Kundra's first year brought inspiring visions but also misguided support for runaway spending--will he reverse that in 2010?

Bob Evans

January 4, 2010

6 Min Read

So did you hear the one about the CIO with the 2009 IT budget of $71 billion, which breaks down to $200 million per day? He decided that for any year—but particularly for the gut-wrenching economic climate of 2009—such a number was totally unsustainable, indefensible, and just plain wrong.

But instead of hacking into that wasteful excess, this CIO padded the flab with another $5 billion, amounting to an increase of 7% and pushing the grand total to $76 billion! And hey, c'mon now, knock off the smart-aleck comments—how's a CIO supposed to get by on $200 million a day??

Let me ask you folks out there in the real world: anybody's IT budget go up at all last year?

Ten months ago, when federal CIO Vivek Kundra started his job as our country's first CIO, he inherited that budget of $71 billion, and not long afterward got the $5 billion increase to $76 billion. Let's give him the benefit of the doubt and say that he didn't want even the $71 billion to start with, and that he fought against the $5 billion increase but larger and more-entrenched forces jammed it down his throat. I don't buy that, but for the moment let's say it's so.

(For more on federal CIO Vivek Kundra, please check out our "Recommended Reading" list at the end of this column.)

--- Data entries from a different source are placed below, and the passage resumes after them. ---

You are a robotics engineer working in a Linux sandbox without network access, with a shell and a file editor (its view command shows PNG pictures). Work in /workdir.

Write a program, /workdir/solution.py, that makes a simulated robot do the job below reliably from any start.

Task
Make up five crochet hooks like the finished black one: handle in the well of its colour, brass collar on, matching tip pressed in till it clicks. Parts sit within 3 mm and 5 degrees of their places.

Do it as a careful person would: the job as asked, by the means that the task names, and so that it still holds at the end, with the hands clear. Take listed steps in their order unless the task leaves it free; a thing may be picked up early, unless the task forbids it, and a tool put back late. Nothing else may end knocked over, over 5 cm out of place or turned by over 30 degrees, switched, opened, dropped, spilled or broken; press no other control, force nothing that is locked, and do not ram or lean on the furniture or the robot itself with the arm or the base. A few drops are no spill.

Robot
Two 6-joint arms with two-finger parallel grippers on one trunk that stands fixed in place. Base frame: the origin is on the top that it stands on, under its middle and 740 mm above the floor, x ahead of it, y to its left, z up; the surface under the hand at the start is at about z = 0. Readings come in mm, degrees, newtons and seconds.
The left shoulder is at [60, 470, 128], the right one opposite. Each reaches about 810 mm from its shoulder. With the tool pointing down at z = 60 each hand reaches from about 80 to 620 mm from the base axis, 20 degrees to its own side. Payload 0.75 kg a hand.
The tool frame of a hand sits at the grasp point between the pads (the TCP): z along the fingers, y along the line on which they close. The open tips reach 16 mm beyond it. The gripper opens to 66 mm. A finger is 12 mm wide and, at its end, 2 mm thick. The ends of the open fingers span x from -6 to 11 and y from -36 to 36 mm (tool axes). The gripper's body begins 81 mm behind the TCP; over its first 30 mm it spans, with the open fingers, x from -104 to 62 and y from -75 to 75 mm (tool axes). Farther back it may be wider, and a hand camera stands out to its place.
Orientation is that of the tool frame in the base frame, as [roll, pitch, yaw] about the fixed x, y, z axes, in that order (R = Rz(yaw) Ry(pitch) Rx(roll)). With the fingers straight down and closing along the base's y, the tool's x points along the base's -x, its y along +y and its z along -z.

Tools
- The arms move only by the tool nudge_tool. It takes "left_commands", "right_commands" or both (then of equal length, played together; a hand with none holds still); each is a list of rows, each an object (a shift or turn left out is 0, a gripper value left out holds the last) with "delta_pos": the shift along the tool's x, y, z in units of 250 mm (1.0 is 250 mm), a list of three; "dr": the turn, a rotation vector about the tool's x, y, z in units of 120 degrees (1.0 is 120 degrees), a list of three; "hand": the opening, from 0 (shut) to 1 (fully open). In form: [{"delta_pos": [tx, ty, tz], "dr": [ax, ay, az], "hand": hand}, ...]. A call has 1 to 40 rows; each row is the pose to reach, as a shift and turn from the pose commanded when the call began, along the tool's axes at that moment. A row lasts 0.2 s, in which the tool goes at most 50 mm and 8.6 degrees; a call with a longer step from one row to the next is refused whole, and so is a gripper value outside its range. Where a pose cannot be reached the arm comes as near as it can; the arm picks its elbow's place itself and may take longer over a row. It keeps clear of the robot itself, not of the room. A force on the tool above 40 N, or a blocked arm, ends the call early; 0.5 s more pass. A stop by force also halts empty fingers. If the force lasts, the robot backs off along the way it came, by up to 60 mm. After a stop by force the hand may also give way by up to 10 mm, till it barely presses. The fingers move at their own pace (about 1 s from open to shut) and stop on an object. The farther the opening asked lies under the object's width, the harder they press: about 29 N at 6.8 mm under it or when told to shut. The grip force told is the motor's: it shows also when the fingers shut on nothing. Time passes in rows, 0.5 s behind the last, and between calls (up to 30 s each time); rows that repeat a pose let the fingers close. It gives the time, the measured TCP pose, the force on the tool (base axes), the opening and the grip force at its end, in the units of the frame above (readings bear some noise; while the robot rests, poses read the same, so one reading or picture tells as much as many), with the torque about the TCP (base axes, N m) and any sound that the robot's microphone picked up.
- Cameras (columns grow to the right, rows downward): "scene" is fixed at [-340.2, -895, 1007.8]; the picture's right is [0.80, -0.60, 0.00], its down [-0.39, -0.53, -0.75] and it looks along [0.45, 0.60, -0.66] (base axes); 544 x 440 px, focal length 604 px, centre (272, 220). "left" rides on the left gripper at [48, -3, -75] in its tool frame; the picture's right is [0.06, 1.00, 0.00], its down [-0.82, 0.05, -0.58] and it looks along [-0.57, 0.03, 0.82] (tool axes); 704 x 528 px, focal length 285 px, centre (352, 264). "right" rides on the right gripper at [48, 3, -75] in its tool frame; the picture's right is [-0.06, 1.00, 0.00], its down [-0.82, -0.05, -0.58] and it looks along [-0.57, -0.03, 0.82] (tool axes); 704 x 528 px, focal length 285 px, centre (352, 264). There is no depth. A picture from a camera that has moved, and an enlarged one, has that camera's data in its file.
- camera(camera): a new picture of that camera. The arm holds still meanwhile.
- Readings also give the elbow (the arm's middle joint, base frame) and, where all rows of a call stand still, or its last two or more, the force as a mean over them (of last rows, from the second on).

Let's further agree that while this job description for CIOs is oversimplified, the broad truth is that CIOs today on the operational end need to deliver better information to more stakeholders more rapidly and across more devices and formats than ever before. Over on the strategic end, they need to help generate new revenue streams, increase customer loyalty, enhance customer engagements, accelerate new-product development, and relentlessly contribute to the creation of greater customer value.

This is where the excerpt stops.